CARBON DIOXIDE DYNAMICS IN THE CARBONATE CRITICAL ZONE, SAVOY EXPERIMENTAL WATERSHED, ARKANSAS, USA

Vital to understanding subsurface porosity and permeability development, carbon dioxide (CO₂) dynamics within the Earth’s critical zone drive the spatial and temporal distributions of dissolution and precipitation of carbonates. The Covington Research Group at the University of Arkansas explores these dynamics within a mantled karst terrain in Northwest Arkansas. Former group members developed a low-cost measurement and data logging system to monitor atmospheric, soil, and dissolved CO₂ variability in harsh conditions. They measured concentrations of dissolved CO₂ for several years at two karst springs at the Savoy Experimental Watershed (SEW) east of Fayetteville, Arkansas. Monitoring dissolved CO₂ concentrations and dissolution rates at SEW’s Basin 1 underflow (perennial), and overflow (high flow) springs helped shed light on the temporal variation in CO₂ within karst systems. However, we know little about spatial variation in CO₂ driving cave and karst forming processes in the carbonate critical zone.

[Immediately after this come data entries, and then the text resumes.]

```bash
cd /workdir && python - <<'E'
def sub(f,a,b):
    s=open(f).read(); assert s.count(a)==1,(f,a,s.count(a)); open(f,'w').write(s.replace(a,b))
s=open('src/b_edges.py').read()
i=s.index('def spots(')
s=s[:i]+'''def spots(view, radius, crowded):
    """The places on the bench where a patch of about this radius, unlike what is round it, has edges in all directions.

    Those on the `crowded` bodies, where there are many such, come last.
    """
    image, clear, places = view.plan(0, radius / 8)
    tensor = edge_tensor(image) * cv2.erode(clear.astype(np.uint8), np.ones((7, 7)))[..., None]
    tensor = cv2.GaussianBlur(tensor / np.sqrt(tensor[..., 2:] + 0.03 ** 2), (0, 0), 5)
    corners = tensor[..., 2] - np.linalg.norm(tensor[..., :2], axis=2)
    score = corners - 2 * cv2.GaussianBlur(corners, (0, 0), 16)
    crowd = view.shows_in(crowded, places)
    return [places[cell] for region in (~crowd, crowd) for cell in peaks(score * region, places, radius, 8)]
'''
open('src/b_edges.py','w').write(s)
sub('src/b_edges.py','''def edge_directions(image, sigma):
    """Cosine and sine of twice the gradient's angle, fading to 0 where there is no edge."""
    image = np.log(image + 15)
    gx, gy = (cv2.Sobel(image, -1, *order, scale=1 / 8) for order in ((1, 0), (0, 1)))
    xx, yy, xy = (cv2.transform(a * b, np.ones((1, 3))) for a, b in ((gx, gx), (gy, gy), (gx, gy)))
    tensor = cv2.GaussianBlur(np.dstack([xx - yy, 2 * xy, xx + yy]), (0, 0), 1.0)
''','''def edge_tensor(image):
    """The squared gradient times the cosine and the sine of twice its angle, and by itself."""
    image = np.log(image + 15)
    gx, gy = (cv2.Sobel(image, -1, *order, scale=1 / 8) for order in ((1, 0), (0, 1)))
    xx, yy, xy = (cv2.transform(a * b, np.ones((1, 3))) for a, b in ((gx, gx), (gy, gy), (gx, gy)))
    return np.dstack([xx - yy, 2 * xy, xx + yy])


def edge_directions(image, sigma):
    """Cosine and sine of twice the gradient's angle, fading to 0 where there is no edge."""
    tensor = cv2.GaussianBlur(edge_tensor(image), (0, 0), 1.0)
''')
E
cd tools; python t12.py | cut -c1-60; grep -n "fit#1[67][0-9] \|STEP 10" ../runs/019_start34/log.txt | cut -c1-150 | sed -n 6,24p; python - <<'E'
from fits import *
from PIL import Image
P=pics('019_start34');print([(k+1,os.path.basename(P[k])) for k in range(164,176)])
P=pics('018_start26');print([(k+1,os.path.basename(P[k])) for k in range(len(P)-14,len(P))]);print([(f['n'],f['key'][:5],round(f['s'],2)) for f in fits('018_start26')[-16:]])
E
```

This project aims to expand prior work to constrain patterns of production and transport of CO₂ within karst systems. We hypothesize that production sites and the advective transport of gases and water through the vadose zone influence spatial patterns of CO₂ in karst landscapes. To better constrain spatial variation in CO₂ and production and transport processes, we instrumented six additional sites at SEW’s Basin 1 that span a range of depths, including “deep” groundwater, “intermediate” vadose zone, and “shallow” soil zone wells. Using a weather station, we observe seasonal and daily temperature changes, storm events, and soil moisture and examine how these parameters impact CO₂ concentrations. Simultaneous CO₂ and oxygen (O₂) measurements allow us to explore how respiration or calcite dissolution and precipitation control CO₂ concentrations. The combination of CO₂ and O₂, weather, and soil data contribute to understanding spatial and temporal variability in CO₂ and karst’s role in the global carbon cycle. These data also help validate land-atmosphere modeling approaches.

This work is supported by the William L. Wilson and Diane C. Wilson Scholarship in Karst Science from the Karst Waters Institute (KWI) and NSF/GSA Graduate Student Geoscience Grant # 13449-22, which is funded by NSF Award # 1949901.